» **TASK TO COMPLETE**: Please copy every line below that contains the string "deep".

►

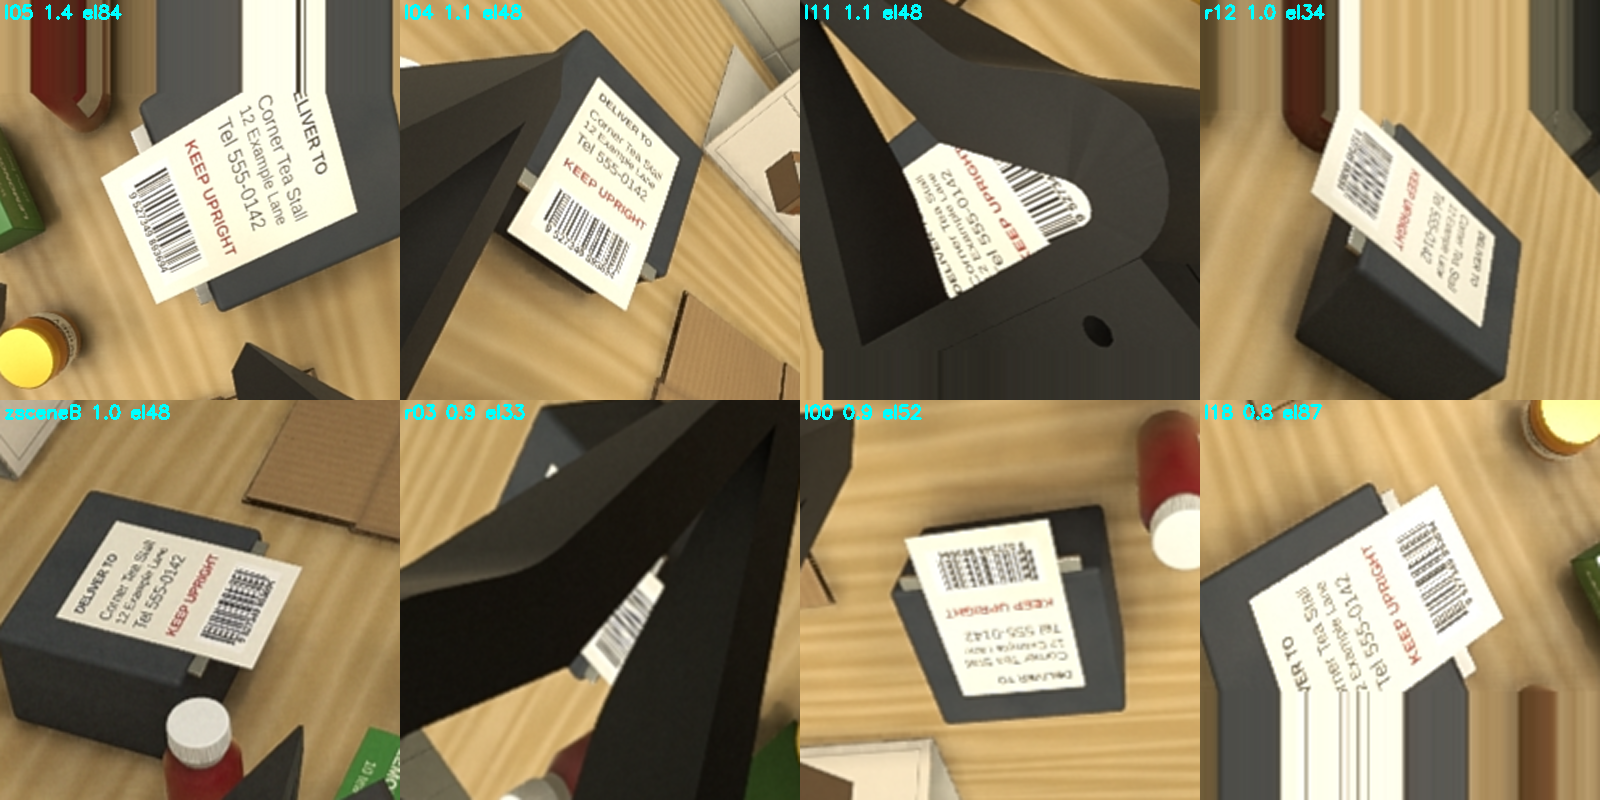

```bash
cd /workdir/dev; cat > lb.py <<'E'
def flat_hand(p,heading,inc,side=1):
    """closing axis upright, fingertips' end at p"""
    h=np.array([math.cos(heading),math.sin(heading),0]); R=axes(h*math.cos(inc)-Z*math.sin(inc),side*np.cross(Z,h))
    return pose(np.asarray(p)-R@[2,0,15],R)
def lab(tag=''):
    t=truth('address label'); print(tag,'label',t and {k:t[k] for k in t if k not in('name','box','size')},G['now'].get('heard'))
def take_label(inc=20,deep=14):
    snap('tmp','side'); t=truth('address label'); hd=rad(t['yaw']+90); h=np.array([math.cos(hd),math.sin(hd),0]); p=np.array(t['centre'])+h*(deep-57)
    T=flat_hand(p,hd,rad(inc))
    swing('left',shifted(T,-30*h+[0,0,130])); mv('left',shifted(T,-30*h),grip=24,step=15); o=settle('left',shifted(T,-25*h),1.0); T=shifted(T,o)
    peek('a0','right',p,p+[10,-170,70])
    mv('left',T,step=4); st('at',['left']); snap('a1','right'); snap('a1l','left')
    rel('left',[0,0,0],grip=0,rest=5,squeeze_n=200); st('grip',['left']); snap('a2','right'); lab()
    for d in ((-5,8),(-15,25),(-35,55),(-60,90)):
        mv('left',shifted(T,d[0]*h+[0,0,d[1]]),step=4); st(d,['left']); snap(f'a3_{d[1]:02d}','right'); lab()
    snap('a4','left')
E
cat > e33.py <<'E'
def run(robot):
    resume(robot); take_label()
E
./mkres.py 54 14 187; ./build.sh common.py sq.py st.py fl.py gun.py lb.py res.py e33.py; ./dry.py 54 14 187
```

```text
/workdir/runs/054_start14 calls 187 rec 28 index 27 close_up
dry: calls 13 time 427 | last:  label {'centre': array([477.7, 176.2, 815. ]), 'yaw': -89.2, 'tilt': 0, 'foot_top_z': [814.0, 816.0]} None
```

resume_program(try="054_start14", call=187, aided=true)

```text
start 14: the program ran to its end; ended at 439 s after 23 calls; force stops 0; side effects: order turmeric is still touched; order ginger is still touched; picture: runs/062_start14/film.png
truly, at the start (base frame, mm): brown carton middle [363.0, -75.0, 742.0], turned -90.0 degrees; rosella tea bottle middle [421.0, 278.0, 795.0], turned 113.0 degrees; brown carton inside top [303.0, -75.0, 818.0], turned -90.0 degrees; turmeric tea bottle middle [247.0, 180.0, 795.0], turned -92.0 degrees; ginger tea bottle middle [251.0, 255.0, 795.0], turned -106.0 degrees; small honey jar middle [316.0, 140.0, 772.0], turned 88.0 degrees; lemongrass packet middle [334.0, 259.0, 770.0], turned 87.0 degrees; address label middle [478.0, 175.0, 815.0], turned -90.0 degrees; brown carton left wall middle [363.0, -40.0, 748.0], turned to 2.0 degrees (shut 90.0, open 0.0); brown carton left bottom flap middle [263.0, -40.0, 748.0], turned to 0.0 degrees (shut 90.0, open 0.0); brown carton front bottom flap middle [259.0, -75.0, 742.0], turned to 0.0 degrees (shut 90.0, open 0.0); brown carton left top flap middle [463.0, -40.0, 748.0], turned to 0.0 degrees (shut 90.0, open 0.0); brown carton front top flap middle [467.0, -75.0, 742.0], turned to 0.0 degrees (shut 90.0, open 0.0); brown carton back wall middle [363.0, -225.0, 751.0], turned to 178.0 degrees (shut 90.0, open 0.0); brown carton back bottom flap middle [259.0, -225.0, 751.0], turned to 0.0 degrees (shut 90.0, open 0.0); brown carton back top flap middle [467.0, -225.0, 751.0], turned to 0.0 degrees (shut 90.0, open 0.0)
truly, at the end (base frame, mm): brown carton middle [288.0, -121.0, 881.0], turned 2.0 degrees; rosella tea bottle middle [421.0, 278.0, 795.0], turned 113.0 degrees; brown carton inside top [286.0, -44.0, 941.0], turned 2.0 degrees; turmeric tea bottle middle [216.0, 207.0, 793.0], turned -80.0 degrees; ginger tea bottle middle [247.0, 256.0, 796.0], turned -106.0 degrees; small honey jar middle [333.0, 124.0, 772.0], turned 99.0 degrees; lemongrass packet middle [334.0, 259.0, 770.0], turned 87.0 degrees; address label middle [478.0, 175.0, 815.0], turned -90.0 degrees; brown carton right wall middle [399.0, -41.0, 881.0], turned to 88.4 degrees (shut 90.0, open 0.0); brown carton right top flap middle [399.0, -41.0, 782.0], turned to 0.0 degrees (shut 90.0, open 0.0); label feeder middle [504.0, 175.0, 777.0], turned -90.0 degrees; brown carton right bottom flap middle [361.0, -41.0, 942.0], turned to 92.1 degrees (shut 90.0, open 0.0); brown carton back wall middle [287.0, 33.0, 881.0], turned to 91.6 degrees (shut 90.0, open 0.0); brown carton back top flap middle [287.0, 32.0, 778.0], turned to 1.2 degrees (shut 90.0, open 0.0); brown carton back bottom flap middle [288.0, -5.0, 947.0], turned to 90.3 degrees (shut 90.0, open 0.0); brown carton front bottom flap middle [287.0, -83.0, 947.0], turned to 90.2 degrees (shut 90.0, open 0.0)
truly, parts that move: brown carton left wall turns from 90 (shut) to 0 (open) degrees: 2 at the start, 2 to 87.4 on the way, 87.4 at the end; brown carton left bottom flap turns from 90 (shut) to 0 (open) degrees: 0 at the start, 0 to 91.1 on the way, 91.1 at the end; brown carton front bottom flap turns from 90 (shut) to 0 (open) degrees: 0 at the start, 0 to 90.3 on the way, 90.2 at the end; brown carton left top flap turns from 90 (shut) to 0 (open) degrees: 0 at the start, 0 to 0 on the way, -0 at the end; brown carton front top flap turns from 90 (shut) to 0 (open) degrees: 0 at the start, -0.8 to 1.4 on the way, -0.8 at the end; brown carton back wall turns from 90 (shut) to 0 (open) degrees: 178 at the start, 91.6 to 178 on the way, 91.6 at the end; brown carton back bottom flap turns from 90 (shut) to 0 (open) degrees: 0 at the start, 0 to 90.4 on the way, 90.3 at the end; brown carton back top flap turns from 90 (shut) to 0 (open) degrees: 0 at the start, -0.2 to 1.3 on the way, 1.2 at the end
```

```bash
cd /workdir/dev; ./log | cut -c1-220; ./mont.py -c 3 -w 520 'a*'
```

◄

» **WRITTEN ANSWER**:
def take_label(inc=20,deep=14):
    snap('tmp','side'); t=truth('address label'); hd=rad(t['yaw']+90); h=np.array([math.cos(hd),math.sin(hd),0]); p=np.array(t['centre'])+h*(deep-57)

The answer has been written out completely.